Меня тогда радостно и как-то обнадеживающе поразили эти слова Лозинской, – как она могла разгадать мой замысел с уходом! Она сидела, глядя в рукопись, и крепкий выпуклый лоб ее пересекала прядь темных глянцевитых волос. Потом – месяца через три – она уверяла, что будто бы отгадала то мое намерение, с которым я «сумасшедше» пошел к ней из-за стола, – «ты хотел насильно поцеловать меня на прощанье и, конечно же, получил бы пощечину», – но я не уверен, что действительно намеревался поцеловать ее тогда, да еще насильно. Нет, я только хотел проститься, а как – только ли на словах или за руку – осталось неизвестным, потому что этому помешал Владыкин. Он вошел в комнату, когда я был уже у стола Лозинской, отшатнувшейся к окну вместе со стулом. Мне подумалось, что вошла Вераванна, и, не оглядываясь, я протянул Лозинской свою японскую ручку.

– Пожалуйста, в ней полный спектр, – сказал я, – и пишет замечательно!

Она поблагодарила и рывком взяла у меня ручку. Владыкин в это время поздоровался с нами, и я обернулся и поспешно подал ему руку. Он слабо и коротко пожал ее – и поглядел на меня с опасливым недоумением.

– Вот это, товарищ Кержун, надо отредактировать и вернуть, – сказал он, передав мне жиденькую рукопись, напечатанную на плотных листах меловой бумаги. – Устроились?

– Да-да, благодарю вас, – с полупоклоном сказал я.

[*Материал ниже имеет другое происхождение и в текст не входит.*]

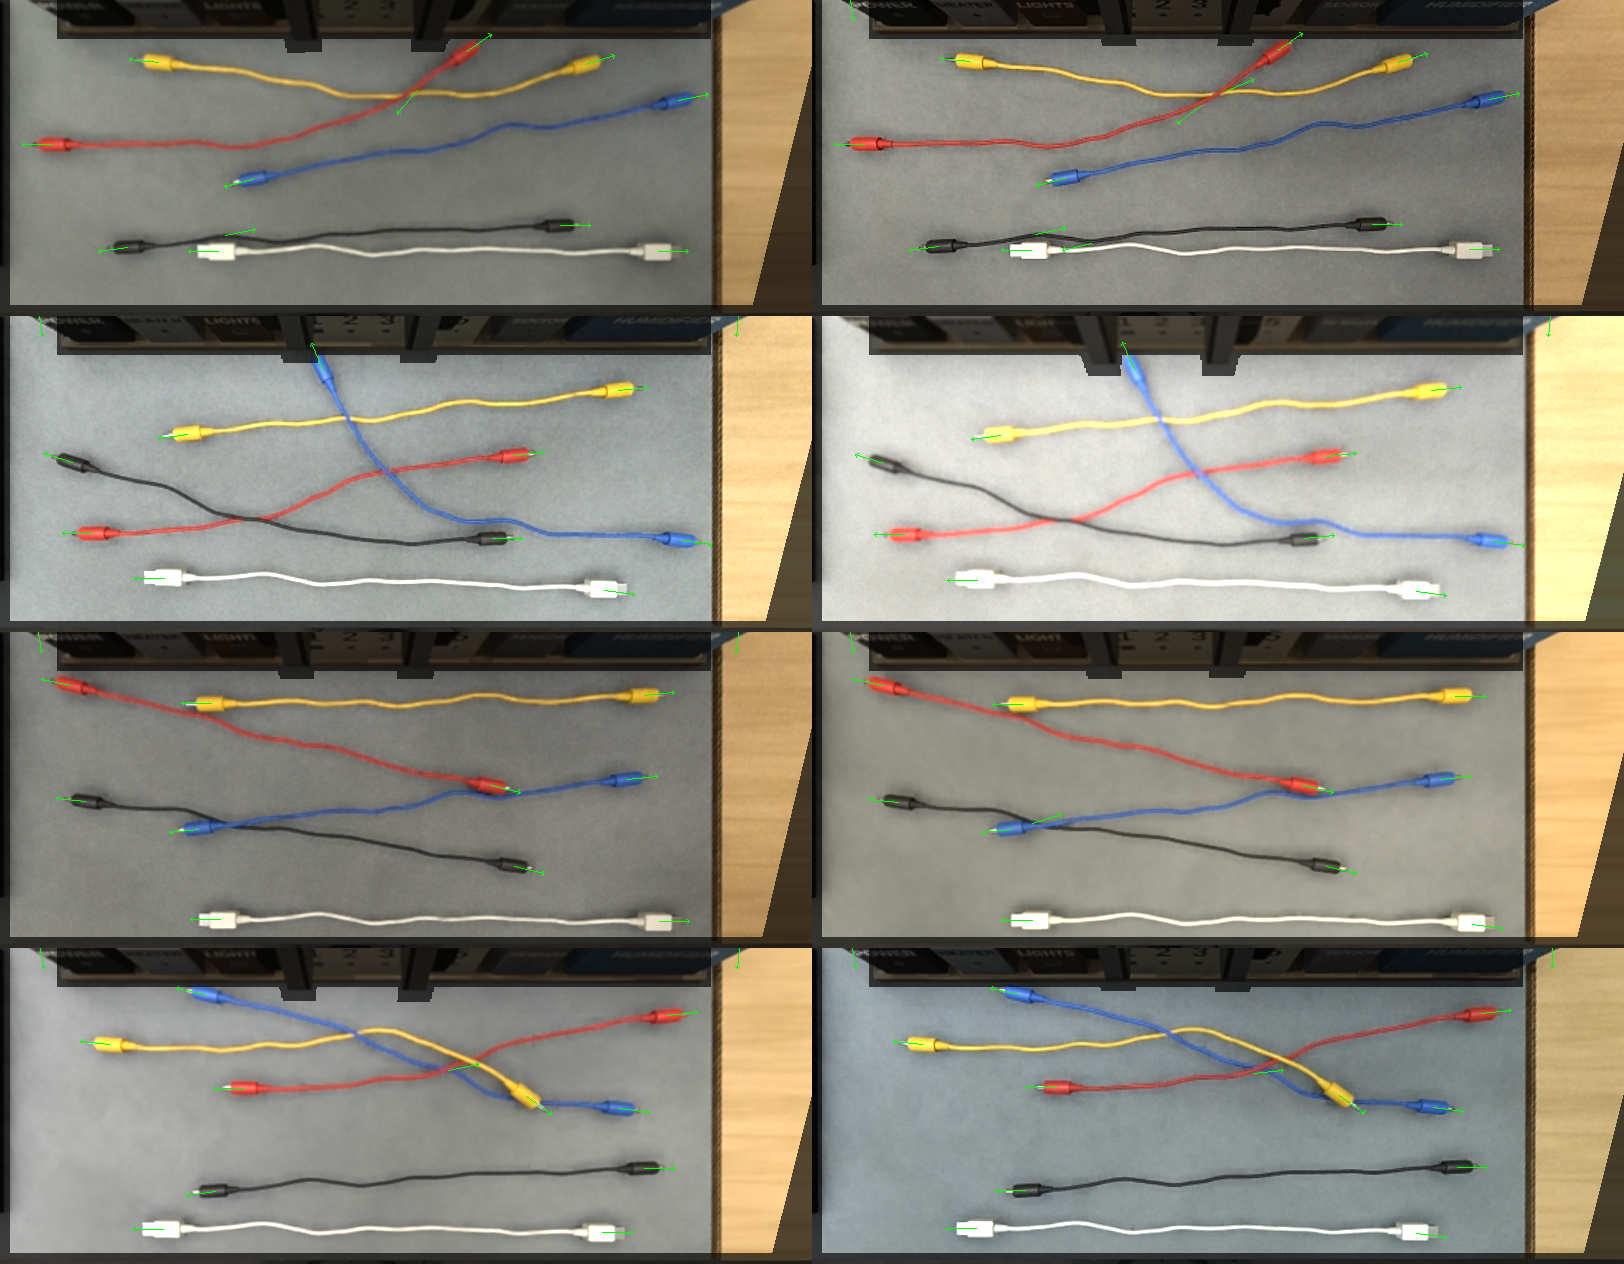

Он кивнул, оправил нарукавники и пошел к дверям, а я опять невольно и машинально поклонился ему в спину. Мне надо было немного посидеть и отдохнуть, – сердце у меня билось тревожно.

– Что он вам дал? – не сразу и тоже устало, как мне показалось, спросила Лозинская.

– Рассказ какого-то Аркадия Хохолкова, – сказал я.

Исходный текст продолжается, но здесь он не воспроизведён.